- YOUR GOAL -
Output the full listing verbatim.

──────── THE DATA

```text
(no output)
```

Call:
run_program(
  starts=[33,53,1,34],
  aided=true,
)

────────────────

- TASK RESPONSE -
```text
(no output)
```

Call:
run_program(
  starts=[33,53,1,34],
  aided=true,
)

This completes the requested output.